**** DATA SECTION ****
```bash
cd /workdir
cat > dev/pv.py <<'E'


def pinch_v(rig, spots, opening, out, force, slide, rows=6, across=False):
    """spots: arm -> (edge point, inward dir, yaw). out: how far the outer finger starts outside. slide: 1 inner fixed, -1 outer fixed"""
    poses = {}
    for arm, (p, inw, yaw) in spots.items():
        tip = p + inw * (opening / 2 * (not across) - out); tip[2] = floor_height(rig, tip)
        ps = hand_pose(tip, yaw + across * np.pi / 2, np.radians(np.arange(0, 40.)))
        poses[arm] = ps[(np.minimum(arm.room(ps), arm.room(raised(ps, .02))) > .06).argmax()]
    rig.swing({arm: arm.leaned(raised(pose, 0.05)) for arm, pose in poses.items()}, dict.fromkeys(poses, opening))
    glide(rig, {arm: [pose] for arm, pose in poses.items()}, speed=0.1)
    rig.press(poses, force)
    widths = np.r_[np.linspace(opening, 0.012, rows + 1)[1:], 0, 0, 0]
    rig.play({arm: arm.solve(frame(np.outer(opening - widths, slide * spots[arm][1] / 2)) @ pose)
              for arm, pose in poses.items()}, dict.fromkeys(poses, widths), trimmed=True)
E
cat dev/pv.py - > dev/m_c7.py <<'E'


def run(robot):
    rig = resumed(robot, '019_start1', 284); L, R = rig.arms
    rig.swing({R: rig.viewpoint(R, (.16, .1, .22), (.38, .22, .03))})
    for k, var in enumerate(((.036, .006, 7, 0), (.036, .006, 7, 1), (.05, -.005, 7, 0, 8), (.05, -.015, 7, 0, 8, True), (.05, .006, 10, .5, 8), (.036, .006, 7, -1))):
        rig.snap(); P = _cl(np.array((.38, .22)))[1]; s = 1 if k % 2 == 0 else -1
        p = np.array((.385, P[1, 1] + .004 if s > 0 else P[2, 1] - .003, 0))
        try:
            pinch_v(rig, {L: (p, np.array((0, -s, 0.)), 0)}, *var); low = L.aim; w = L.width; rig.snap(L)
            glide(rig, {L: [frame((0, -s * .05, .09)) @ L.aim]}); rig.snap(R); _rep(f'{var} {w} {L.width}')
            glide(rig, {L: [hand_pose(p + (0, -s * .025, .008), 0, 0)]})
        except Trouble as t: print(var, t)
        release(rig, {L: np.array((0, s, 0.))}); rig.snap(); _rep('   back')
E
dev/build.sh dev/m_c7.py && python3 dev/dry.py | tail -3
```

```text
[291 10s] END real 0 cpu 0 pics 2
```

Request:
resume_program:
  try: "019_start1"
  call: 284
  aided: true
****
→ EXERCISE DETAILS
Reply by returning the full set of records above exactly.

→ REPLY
```bash
cd /workdir
cat > dev/pv.py <<'E'


def pinch_v(rig, spots, opening, out, force, slide, rows=6, across=False):
    """spots: arm -> (edge point, inward dir, yaw). out: how far the outer finger starts outside. slide: 1 inner fixed, -1 outer fixed"""
    poses = {}
    for arm, (p, inw, yaw) in spots.items():
        tip = p + inw * (opening / 2 * (not across) - out); tip[2] = floor_height(rig, tip)
        ps = hand_pose(tip, yaw + across * np.pi / 2, np.radians(np.arange(0, 40.)))
        poses[arm] = ps[(np.minimum(arm.room(ps), arm.room(raised(ps, .02))) > .06).argmax()]
    rig.swing({arm: arm.leaned(raised(pose, 0.05)) for arm, pose in poses.items()}, dict.fromkeys(poses, opening))
    glide(rig, {arm: [pose] for arm, pose in poses.items()}, speed=0.1)
    rig.press(poses, force)
    widths = np.r_[np.linspace(opening, 0.012, rows + 1)[1:], 0, 0, 0]
    rig.play({arm: arm.solve(frame(np.outer(opening - widths, slide * spots[arm][1] / 2)) @ pose)
              for arm, pose in poses.items()}, dict.fromkeys(poses, widths), trimmed=True)
E
cat dev/pv.py - > dev/m_c7.py <<'E'


def run(robot):
    rig = resumed(robot, '019_start1', 284); L, R = rig.arms
    rig.swing({R: rig.viewpoint(R, (.16, .1, .22), (.38, .22, .03))})
    for k, var in enumerate(((.036, .006, 7, 0), (.036, .006, 7, 1), (.05, -.005, 7, 0, 8), (.05, -.015, 7, 0, 8, True), (.05, .006, 10, .5, 8), (.036, .006, 7, -1))):
        rig.snap(); P = _cl(np.array((.38, .22)))[1]; s = 1 if k % 2 == 0 else -1
        p = np.array((.385, P[1, 1] + .004 if s > 0 else P[2, 1] - .003, 0))
        try:
            pinch_v(rig, {L: (p, np.array((0, -s, 0.)), 0)}, *var); low = L.aim; w = L.width; rig.snap(L)
            glide(rig, {L: [frame((0, -s * .05, .09)) @ L.aim]}); rig.snap(R); _rep(f'{var} {w} {L.width}')
            glide(rig, {L: [hand_pose(p + (0, -s * .025, .008), 0, 0)]})
        except Trouble as t: print(var, t)
        release(rig, {L: np.array((0, s, 0.))}); rig.snap(); _rep('   back')
E
dev/build.sh dev/m_c7.py && python3 dev/dry.py | tail -3
```

```text
[291 10s] END real 0 cpu 0 pics 2
```

Request:
resume_program:
  try: "019_start1"
  call: 284
  aided: true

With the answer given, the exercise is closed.